Il testo finale del Glasgow Climate Pact, la terza versione rimaneggiata ‘last minute’, è stata alla fine approvata: richiede ai 197 paesi presenti (più l’Ue) di “rivedere e rafforzare” gli obiettivi di tagli alle emissioni di CO2 per il 2030, gli stati sono chiamati a presentare dei nuovi piani a fine 2022 per rispettare l’impegno di mantenere il riscaldamento a 1,5 gradi a fine secolo. Ma c’è una scappatoia: “Tenendo conto delle differenti circostanze nazionali”, che lascia un margine di manovra ai riottosi per rallentare l’azione.
C’è comunque una prima volta: la messa al bando del carbone viene citata in un documento Onu, sebbene anche qui con delle attenuanti. Tuttavia il riferimento è soltanto all’“unabated coal”, cioè alle estrazioni che non hanno un “sistema di cattura di CO2” e mette lo stop soltanto alle “sovvenzioni inefficaci” per le energie fossili.
Il testo finale inoltre non integra la proposta di aprire un fondo speciale per “compensazioni” sulle “perdite e danni” dei paesi poveri, che non sono responsabili delle emissioni a effetto serra ma ne subiscono pesantemente gli effetti. Senza nessun obbligo formale, c’è solo l’impegno dei ricchi di “considerare un raddoppio” dei finanziamenti (che per i poveri si traducono in un aumento del debito a differenza delle sovvenzioni), che nel 2009 erano stati stabiliti a 100 miliardi di dollari l’anno (ma questa cifra non è ancora rispettata).
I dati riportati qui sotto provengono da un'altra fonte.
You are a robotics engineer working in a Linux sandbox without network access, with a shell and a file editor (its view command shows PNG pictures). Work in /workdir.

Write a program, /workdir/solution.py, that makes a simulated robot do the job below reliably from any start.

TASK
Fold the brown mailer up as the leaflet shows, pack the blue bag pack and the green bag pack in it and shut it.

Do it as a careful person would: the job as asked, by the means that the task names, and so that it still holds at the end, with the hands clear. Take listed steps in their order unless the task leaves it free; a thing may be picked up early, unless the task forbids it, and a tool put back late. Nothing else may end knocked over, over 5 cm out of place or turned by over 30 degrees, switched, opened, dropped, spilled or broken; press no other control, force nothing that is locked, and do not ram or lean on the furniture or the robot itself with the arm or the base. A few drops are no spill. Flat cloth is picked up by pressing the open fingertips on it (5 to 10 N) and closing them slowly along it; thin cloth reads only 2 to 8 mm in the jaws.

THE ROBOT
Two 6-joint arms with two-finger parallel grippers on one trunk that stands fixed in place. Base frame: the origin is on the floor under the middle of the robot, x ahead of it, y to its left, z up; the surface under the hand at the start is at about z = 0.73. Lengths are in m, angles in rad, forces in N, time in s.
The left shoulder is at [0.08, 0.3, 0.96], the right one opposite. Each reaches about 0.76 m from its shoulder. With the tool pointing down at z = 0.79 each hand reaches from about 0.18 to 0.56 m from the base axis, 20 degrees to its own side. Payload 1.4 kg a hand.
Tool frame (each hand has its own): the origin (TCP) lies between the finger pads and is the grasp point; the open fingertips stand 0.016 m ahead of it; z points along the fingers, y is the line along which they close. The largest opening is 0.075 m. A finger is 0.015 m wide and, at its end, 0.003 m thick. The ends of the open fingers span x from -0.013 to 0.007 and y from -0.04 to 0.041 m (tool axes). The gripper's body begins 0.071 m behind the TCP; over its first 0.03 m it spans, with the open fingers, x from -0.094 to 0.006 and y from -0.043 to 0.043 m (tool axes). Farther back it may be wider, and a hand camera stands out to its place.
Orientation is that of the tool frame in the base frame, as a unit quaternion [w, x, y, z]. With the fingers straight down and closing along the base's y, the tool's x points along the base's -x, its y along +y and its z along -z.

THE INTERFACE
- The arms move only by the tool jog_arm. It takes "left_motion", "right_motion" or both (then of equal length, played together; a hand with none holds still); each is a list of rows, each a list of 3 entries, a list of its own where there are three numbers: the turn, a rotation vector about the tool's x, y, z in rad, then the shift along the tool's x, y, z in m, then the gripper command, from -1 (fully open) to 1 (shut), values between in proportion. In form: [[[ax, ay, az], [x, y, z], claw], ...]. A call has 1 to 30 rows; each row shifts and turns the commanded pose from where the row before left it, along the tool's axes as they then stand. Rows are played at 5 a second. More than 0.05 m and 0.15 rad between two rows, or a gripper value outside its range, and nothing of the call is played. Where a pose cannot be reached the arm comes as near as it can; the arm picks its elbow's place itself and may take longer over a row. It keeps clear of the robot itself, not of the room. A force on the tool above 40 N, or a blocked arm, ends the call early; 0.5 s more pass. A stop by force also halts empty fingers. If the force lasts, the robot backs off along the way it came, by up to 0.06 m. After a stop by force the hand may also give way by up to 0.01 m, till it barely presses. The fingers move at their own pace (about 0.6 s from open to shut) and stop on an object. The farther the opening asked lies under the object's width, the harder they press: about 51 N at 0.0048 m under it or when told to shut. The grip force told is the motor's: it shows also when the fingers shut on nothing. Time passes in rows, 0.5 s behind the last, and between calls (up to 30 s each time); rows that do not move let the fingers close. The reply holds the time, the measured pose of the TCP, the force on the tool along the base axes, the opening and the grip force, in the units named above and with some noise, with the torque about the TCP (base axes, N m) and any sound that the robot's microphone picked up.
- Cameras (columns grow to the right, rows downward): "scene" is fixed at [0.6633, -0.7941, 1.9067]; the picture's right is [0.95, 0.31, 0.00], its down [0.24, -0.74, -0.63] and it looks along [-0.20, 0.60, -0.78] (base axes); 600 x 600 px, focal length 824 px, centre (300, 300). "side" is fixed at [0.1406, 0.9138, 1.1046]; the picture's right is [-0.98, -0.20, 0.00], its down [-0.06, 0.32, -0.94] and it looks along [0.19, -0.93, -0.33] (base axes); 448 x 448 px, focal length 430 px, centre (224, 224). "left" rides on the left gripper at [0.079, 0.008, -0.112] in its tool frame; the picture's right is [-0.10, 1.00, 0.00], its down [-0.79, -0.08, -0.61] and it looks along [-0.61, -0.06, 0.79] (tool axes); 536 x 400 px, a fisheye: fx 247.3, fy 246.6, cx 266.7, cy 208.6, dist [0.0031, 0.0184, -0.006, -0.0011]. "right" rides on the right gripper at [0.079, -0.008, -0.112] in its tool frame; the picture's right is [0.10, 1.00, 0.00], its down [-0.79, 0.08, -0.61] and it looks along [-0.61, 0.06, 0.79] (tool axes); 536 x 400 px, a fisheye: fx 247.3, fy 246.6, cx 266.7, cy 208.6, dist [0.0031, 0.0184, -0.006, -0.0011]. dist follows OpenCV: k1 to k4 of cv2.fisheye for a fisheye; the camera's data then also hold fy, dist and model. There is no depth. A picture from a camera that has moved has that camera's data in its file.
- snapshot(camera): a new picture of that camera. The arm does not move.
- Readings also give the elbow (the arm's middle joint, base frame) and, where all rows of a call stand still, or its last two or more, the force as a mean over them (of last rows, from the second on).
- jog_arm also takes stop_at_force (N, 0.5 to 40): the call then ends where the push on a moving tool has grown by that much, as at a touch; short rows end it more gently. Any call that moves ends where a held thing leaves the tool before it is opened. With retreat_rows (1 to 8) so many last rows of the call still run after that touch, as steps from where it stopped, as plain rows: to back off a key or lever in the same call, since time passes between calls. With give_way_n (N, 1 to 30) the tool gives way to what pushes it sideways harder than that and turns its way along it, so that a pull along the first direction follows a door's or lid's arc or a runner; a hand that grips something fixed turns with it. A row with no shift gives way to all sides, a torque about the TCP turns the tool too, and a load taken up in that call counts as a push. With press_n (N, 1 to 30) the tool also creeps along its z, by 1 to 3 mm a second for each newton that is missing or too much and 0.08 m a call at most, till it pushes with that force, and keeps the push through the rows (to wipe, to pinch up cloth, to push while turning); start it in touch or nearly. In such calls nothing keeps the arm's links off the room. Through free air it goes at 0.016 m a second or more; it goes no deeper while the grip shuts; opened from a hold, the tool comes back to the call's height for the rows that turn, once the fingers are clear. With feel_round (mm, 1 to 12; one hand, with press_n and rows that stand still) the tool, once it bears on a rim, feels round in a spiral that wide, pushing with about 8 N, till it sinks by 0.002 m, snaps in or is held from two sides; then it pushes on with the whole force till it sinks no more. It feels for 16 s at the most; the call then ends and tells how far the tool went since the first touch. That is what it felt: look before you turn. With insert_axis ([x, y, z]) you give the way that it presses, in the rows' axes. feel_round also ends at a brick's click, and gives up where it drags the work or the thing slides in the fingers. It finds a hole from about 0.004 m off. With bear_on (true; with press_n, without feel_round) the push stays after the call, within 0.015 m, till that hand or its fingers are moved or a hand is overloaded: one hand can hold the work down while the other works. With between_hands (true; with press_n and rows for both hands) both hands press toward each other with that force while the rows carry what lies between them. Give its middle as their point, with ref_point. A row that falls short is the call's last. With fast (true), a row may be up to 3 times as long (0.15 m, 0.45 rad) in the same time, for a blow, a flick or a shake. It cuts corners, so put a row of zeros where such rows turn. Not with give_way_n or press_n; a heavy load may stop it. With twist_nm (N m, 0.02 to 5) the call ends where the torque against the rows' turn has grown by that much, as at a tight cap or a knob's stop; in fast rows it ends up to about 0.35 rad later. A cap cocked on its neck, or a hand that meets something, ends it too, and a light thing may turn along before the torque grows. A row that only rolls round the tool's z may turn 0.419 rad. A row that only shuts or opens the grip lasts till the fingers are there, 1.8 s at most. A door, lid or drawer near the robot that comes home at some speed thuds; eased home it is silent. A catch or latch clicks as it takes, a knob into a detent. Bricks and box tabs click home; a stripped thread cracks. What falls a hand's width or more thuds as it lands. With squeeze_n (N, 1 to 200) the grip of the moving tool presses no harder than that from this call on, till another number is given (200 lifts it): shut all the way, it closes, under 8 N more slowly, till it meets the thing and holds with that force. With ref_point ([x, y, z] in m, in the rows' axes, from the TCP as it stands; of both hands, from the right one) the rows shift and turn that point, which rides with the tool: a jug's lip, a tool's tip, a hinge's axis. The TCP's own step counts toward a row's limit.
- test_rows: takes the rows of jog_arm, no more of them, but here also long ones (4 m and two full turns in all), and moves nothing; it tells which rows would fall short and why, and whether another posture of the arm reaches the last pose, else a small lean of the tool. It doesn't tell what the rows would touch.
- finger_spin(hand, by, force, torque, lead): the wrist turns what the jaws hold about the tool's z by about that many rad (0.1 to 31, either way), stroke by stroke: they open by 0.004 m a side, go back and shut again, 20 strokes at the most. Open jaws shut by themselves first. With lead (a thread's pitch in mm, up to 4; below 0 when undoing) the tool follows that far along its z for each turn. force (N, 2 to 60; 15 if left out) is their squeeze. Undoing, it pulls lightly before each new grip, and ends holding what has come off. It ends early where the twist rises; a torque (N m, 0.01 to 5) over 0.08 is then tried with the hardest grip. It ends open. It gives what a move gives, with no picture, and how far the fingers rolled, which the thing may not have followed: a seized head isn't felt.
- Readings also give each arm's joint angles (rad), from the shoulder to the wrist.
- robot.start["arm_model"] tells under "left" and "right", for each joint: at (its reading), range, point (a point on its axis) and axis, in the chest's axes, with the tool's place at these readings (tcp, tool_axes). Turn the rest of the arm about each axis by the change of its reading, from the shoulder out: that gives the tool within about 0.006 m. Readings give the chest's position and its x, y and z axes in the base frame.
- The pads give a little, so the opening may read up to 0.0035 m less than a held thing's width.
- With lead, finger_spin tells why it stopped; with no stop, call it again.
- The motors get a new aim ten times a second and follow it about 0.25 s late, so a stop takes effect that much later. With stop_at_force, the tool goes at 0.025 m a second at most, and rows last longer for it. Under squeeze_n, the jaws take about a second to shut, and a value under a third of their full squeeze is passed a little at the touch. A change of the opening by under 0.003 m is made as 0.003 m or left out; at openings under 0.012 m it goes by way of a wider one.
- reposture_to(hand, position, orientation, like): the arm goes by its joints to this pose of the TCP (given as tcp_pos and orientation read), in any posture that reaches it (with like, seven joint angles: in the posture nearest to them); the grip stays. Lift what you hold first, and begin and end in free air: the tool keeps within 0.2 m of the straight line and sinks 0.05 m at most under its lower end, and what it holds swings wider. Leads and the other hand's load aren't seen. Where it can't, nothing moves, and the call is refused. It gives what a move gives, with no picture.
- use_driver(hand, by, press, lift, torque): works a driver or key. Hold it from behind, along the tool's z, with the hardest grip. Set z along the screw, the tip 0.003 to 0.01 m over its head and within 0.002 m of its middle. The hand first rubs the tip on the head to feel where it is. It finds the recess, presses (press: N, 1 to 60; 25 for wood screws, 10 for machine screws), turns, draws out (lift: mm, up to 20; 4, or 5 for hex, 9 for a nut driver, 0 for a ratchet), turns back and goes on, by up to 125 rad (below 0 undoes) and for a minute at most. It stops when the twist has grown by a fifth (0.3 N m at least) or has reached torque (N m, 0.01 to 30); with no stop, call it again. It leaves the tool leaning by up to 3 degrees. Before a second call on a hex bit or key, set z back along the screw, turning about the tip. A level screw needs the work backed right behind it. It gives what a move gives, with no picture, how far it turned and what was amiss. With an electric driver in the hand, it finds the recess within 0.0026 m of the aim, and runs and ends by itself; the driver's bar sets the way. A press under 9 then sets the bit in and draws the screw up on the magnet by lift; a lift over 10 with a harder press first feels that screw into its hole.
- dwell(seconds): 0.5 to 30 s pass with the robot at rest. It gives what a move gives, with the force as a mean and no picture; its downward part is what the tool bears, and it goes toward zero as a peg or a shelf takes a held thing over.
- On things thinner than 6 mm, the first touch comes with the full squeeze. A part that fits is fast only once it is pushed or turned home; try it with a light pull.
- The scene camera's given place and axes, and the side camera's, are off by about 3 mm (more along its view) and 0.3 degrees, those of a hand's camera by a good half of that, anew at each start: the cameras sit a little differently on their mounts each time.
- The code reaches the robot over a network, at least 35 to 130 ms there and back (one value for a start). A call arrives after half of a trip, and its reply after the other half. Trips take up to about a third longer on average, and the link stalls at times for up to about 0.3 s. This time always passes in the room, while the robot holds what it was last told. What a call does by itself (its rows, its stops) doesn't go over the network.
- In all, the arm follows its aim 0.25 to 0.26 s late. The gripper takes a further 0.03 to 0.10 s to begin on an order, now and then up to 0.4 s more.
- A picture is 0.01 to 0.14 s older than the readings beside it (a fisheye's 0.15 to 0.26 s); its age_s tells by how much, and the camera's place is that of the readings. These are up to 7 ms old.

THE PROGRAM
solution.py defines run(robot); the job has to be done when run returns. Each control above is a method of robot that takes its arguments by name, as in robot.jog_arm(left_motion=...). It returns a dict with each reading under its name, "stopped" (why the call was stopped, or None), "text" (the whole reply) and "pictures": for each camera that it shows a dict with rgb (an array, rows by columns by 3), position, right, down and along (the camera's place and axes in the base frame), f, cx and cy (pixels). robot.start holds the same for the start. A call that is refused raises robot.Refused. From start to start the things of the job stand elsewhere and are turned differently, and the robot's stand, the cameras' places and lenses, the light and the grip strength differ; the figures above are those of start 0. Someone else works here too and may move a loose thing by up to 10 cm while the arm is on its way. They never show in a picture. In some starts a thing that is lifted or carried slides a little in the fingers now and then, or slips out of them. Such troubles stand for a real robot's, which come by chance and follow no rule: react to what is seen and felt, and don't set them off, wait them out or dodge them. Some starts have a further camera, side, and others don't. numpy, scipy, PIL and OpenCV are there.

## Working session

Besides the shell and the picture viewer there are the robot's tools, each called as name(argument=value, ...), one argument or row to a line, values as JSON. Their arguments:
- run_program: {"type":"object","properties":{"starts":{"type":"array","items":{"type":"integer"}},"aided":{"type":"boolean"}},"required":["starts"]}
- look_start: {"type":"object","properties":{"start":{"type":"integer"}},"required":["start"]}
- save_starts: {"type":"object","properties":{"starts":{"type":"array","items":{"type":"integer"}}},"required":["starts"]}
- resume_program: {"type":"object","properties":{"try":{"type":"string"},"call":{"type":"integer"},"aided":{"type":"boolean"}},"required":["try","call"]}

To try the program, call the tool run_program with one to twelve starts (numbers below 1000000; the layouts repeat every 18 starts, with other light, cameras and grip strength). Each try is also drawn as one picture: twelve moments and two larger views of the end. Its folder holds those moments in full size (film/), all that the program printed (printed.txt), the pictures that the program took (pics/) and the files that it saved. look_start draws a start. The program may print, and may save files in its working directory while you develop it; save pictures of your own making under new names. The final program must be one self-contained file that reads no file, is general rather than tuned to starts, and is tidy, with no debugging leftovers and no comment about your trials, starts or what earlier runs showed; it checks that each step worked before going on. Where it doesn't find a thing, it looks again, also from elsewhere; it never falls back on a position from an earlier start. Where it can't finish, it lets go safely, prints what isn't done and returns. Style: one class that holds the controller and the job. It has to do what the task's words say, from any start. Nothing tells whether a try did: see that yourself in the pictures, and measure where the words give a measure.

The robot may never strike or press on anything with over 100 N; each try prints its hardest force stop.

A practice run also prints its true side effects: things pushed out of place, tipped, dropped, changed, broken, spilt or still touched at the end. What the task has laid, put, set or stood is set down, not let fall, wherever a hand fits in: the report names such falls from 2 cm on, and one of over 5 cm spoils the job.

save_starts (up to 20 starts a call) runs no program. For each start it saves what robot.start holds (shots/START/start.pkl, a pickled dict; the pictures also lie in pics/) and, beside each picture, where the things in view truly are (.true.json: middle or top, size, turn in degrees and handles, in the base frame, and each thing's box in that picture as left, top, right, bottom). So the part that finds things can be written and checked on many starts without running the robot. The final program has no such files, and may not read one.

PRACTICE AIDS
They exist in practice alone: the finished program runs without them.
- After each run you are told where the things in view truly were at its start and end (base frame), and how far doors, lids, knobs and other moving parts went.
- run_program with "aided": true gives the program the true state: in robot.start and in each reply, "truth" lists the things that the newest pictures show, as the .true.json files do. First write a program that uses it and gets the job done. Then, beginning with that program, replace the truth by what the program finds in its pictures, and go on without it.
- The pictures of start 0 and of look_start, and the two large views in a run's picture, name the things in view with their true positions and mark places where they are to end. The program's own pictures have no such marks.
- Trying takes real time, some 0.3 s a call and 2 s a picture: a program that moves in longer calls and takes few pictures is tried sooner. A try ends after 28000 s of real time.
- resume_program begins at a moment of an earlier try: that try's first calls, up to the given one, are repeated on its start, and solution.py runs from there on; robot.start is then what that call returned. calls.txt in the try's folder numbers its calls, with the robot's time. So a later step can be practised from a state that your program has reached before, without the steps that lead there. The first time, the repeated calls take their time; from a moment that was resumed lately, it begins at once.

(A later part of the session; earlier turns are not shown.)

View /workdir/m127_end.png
Il compromesso raggiunto a Glasgow presenta una serie di promesse, ma non è legalmente vincolante, perché non è un Trattato internazionale. Non sono previste sanzioni per chi non lo rispetta. D’altronde, le economie in via di sviluppo rifiutano il cosiddetto ‘approccio unico’. Dal loro punto di vista non si possono chiedere i medesimi sforzi, quindi mettere sullo stesso piano, i paesi ricchi (quelli che hanno fino ad ora ‘ammazzato’ il Pianeta) e tutti gli altri Stati.
Alcuni risultati in ordine sparso sono comunque stati raggiunti: dalla dichiarazione congiunta Usa-Cina sull’importanza dell’obiettivo di 1,5 gradi ai 100 paesi che si sono impegnati a mettere fine alla deforestazione per il 2030, dalle nazioni (anche in questo caso 100) che affermano di voler tagliare il metano del 30% ai 40 Stati che promettono lo stop al carbone (ma non ci sono né Usa, né Cina), dall’impegno di alcuni di non finanziare investimenti nei combustibili fossili all’estero all’alleanza Boga (Beyond oil and gas) che fa balenare l’uscita dai carburanti fossili. Con una chicca finale: 450 istituzioni finanziarie, che gestiscono centinaia di miliardi di capitale, hanno promesso di investire in energie pulite. Un annuncio che, per alcuni osservatori, ha il sapore amaro del greenwashing.